Counting radio’s core listeners

Radio Tomorrow with James Cridland

Whenever I speak to companies or students about how we consume linear radio, it comes as a big surprise to them that internet radio listening is so small.

Three pieces of research came out last week highlighting this.

In the UK, RAJAR knocked on nearly 25,000 doors, and asked them a bunch of questions about their radio listening. That gets the quarterly radio ratings for the country, but also gets them platform data – and radio delivered over the internet (websites and apps) accounts for 9.3% of all radio listening.

In the US, Edison Research went through similarly rigorous question-asking of 1,277 people in the US – recruited both online and offline – and they, too, discovered that internet radio listening of AM/FM signals is just 8%.

Broadcast, it seems, accounts for the vast majority of radio listening; and that’s backed up by recent research from other companies in Australia, Norway and other places.
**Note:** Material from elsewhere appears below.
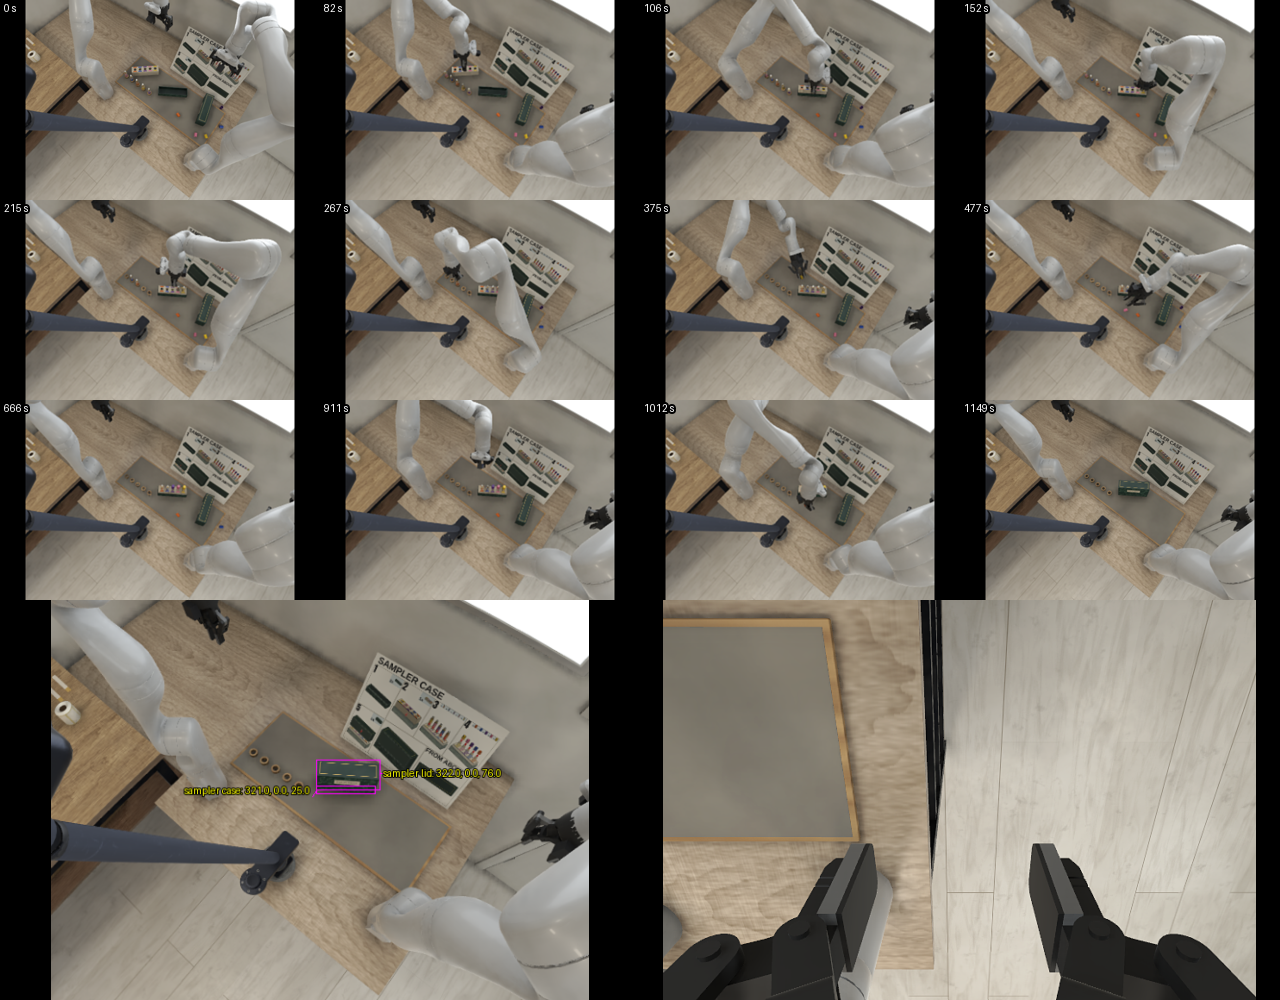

And then I noticed Jacobs Media’s TechSurvey. That appeared to claim that 27% of radio listening happened over the internet (and in some tweets, this figure was referred to as a “true ratio”). This figure was so high – three times as large as other data – I had to ask some questions.

Unlike RAJAR or Edison Research’s data, TechSurvey isn’t a survey that attempts to reflect what the US is doing as a whole. For a start, the data also includes people in Canada (9% of the total survey results, incidentally); but rather more importantly, the online-only survey is filled in by listeners following a link from radio station websites, or their VIP newsletters.

TechSurvey is, therefore, a online-only survey of what I’d term radio super-fans. They don’t just listen to the radio; they love it so much they visit the radio station websites and are probably signed up to the radio station’s VIP email club. If you’re looking for any evidence of people falling out of love with the radio, you won’t find it here: by definition, anyone who’s done this survey thinks that radio is the super-best thing ever.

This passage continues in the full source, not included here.